Seressa is the larger and most renown, money-lenders to Rodolfo and
notorious for their focus on business and profit, including willingness
to trade with the Osmanlis. Dubrava has a more tenuous position:
smaller, reliant on trade and other assistance from Seressa, but also
holding a more-favored trading position with Asharias. Both are
harassed by piracy from Senjan, a fiercely Jaddite raiding city north
up the coast from Dubrava and renown for its bravery against the
Asherites. The Senjani are bad for business. Seressa would love to wipe
them out, but they have the favor of the Holy Emperor. They settled for
attempting to starve the city with a blockade.
As Children of Earth and Sky opens, Seressa is sending out new spies.
One is a woman named Leonora Valeri, who will present herself as the
wife of a doctor that Seressa is sending to Dubrava. She is neither his
wife nor Seressani, but this assignment gets her out of the convent to
which her noble father exiled her after an unapproved love affair. The
other new spy is the young artist Pero Villani, a minor painter whose
only notable work was destroyed by the woman who commissioned it for
being too revealing.

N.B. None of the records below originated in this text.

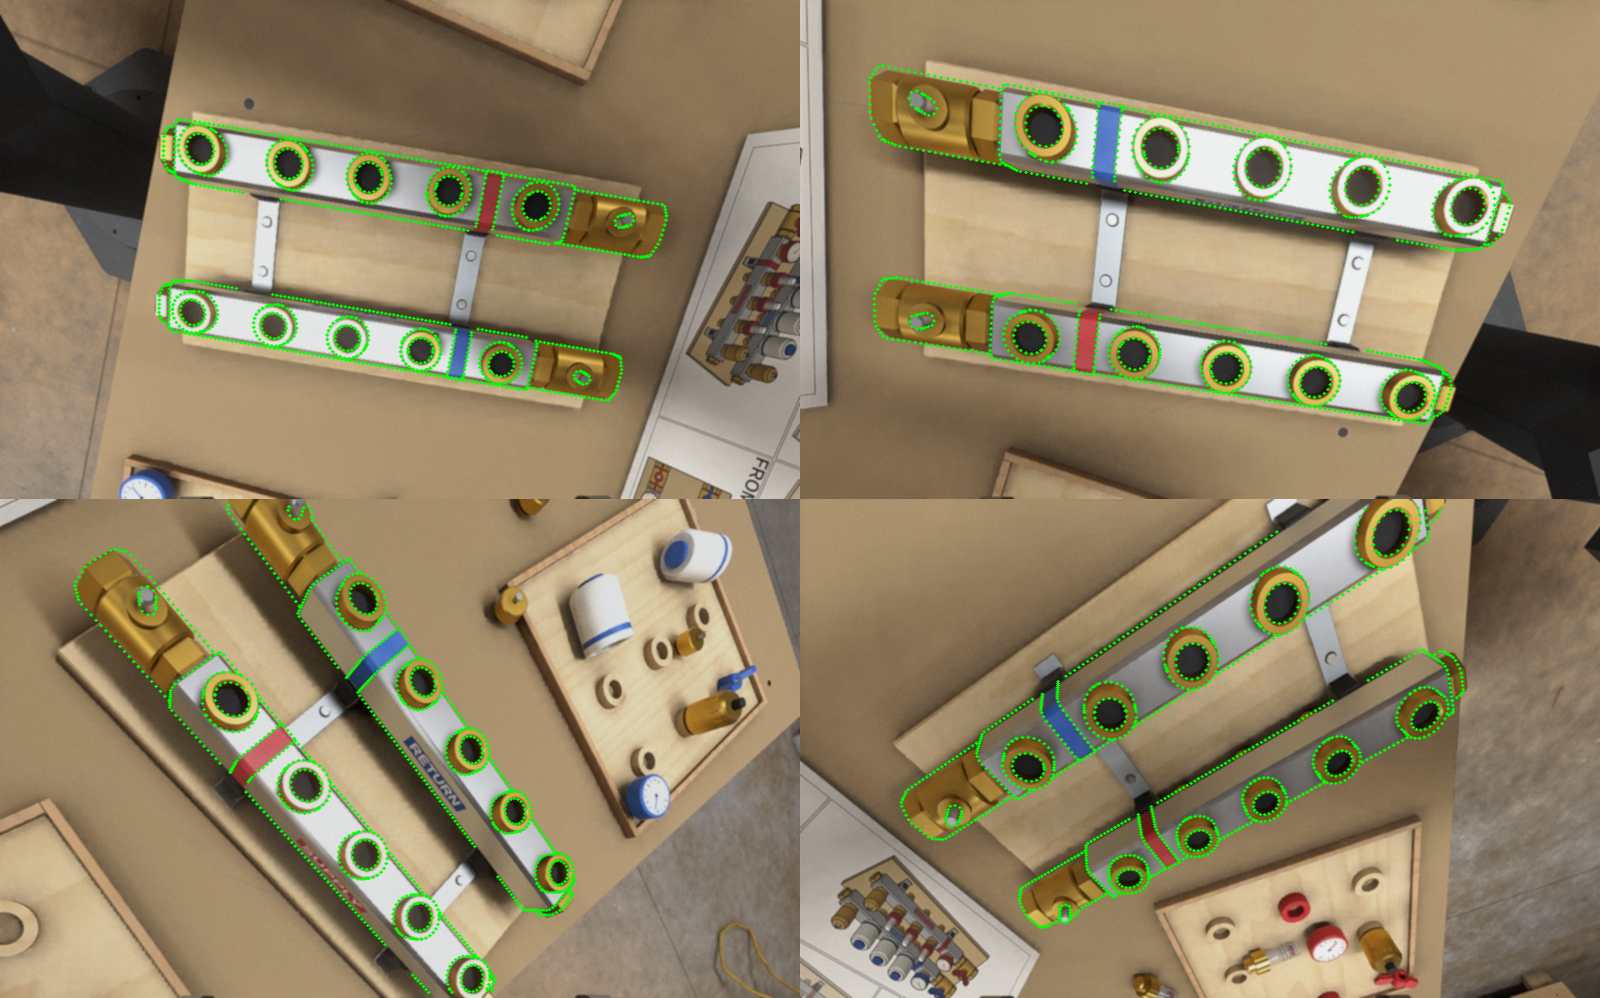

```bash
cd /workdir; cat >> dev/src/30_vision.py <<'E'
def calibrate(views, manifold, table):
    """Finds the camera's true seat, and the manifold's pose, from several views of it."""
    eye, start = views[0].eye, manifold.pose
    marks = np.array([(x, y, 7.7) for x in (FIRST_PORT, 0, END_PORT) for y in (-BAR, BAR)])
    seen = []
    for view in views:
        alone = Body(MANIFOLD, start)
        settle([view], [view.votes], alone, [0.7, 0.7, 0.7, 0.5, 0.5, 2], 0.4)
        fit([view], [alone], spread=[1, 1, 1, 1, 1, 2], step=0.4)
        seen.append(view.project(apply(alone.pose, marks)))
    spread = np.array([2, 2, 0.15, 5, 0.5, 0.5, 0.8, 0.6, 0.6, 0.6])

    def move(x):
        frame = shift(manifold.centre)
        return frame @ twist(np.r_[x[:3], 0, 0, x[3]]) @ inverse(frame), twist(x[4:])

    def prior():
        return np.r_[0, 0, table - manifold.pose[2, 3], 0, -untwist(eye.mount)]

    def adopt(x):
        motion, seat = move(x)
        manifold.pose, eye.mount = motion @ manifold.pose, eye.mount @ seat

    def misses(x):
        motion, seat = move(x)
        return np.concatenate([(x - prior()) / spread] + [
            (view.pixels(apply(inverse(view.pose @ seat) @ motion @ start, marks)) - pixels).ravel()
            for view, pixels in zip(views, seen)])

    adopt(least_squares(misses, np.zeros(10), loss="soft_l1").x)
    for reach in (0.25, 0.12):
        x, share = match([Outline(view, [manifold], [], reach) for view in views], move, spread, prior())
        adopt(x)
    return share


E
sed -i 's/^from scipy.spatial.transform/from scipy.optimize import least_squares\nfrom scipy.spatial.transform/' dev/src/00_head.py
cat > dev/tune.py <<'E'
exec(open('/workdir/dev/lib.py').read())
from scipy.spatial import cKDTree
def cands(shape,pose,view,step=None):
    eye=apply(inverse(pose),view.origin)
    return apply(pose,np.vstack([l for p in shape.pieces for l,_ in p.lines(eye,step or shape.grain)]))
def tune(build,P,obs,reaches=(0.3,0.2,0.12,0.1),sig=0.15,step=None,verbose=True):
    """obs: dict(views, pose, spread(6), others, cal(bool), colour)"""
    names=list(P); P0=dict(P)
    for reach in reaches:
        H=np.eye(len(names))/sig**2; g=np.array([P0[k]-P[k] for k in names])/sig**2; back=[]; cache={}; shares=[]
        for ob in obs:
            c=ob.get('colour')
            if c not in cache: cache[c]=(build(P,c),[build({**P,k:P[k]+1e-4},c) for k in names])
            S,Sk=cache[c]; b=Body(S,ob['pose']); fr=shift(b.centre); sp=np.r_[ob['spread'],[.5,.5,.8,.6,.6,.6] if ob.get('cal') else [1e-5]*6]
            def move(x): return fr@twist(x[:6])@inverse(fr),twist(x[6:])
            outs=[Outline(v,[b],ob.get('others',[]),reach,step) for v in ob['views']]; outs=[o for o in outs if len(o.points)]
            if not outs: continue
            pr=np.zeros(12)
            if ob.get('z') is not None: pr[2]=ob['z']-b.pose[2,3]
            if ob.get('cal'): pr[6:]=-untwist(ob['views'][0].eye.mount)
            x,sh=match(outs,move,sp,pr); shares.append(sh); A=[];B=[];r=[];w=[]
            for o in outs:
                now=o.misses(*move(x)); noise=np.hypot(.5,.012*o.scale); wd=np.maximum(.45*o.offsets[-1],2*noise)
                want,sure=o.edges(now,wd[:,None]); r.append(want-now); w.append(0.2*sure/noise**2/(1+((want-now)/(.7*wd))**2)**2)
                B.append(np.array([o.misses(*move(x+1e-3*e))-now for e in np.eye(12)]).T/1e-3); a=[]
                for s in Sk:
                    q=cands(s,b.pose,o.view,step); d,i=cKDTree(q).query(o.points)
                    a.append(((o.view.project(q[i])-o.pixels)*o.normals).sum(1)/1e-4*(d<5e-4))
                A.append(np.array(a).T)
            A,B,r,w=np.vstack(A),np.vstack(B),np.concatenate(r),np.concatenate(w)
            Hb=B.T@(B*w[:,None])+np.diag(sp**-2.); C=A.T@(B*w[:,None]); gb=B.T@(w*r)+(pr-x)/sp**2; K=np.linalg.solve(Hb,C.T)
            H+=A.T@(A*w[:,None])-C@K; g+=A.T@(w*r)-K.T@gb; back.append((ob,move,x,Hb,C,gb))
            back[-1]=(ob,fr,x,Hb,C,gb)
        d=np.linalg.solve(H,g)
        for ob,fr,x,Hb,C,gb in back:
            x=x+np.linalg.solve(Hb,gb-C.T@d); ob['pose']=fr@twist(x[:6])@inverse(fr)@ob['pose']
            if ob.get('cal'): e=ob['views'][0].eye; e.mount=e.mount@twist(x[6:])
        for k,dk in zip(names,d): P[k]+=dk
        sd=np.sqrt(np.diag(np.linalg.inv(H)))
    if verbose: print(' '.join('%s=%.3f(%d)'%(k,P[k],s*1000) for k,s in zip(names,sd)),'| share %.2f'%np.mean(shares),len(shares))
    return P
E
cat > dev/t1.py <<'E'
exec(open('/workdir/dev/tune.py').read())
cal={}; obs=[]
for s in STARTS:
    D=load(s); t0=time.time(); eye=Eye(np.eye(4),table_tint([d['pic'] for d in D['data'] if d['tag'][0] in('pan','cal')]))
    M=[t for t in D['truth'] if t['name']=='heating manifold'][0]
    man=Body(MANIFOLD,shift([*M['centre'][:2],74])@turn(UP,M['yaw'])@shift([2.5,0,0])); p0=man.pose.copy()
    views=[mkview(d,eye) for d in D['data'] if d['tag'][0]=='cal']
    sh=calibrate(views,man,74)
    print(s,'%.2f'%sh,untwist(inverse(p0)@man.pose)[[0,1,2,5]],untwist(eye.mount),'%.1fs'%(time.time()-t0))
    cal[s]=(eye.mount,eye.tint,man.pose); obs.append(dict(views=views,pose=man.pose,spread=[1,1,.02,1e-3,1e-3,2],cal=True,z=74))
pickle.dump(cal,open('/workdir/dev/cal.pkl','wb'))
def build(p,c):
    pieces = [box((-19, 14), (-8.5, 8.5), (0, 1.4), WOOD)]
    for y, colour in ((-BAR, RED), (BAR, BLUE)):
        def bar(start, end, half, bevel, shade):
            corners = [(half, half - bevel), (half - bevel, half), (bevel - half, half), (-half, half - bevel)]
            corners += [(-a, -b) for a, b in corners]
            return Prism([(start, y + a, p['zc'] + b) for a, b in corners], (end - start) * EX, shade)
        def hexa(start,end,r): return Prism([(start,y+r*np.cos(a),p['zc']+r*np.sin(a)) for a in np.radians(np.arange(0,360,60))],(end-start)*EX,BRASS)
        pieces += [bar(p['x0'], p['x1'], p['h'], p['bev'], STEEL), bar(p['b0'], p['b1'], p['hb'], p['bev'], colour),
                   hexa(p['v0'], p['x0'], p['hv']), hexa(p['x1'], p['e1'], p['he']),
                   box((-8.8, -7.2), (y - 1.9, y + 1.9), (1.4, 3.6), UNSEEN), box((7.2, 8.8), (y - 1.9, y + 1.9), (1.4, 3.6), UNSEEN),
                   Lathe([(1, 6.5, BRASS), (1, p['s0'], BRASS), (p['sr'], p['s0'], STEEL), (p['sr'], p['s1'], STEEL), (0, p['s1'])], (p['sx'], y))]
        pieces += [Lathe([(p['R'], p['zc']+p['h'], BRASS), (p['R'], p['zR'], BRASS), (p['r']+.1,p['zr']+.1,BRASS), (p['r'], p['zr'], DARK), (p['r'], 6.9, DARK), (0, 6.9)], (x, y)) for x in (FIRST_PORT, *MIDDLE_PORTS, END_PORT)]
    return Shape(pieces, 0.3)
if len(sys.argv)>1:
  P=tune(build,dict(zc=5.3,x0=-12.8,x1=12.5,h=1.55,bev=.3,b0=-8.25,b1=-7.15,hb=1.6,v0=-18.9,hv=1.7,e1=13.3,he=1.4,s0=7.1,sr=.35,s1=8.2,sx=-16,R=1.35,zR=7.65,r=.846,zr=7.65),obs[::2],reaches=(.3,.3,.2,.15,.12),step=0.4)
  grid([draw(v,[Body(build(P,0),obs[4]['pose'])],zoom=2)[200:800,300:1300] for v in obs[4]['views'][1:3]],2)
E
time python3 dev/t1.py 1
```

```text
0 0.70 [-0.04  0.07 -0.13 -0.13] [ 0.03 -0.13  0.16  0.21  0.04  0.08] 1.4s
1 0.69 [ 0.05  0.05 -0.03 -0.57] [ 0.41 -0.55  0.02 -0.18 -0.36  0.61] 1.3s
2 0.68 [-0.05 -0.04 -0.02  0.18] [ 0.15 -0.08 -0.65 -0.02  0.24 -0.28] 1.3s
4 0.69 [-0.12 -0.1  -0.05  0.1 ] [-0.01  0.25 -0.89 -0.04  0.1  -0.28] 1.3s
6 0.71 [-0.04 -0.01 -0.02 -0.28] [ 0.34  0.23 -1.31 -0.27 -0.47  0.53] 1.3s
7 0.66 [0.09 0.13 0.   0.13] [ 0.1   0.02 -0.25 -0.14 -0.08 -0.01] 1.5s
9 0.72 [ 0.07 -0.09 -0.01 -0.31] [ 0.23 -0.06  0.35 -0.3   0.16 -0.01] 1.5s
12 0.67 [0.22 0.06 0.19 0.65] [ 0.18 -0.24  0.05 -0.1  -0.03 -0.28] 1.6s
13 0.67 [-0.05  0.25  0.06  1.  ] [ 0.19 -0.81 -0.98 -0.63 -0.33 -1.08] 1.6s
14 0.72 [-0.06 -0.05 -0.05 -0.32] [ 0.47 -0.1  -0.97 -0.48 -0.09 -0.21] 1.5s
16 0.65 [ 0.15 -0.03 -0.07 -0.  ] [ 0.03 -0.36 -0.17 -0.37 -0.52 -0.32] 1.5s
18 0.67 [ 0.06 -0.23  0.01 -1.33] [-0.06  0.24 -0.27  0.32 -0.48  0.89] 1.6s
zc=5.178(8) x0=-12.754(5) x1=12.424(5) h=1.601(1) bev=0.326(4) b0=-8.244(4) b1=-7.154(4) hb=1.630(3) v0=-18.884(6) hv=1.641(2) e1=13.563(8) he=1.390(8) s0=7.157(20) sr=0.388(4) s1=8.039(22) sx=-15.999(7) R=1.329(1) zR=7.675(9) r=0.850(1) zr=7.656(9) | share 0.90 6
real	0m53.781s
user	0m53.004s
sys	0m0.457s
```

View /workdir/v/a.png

Pero's destination is farther east: Grand Khalif
Gurçu the Destroyer, the man whose forces took Sarantium, wants to be
painted in the western style. Pero will do so, and observe all he can,
and if the opportunity arises to do more than that, well, so much the
better.
Pero and Leonora are traveling on a ship owned by Marin Djivo, the
younger son of a wealthy Dubravan merchant family, when their ship is
captured by Senjani raiders. Among the raiders is Danica Gradek, the
archer who broke the Seressani blockade of Senjan. This sort of piracy,
while tense, should be an economic transaction: some theft, some
bargaining, some ransom, and everyone goes on their way. That is not
what happens. Moments later, two men lie dead, and Danica's life has
become entangled with Dubravan merchants and Seressani spies.
Children of Earth and Sky is in some sense a sequel to the Sarantine
Mosaic, and knowing the events of that series adds some emotional depth
and significant moments to this story, but you can easily read it as a
stand-alone novel. (That said, I recommend the Sarantine Mosaic
regardless.) As with nearly all of Kay's work, it's historical fiction
with the names changed (less this time than in most of this books) and
a bit of magic added. The setting is the middle of the 15th century.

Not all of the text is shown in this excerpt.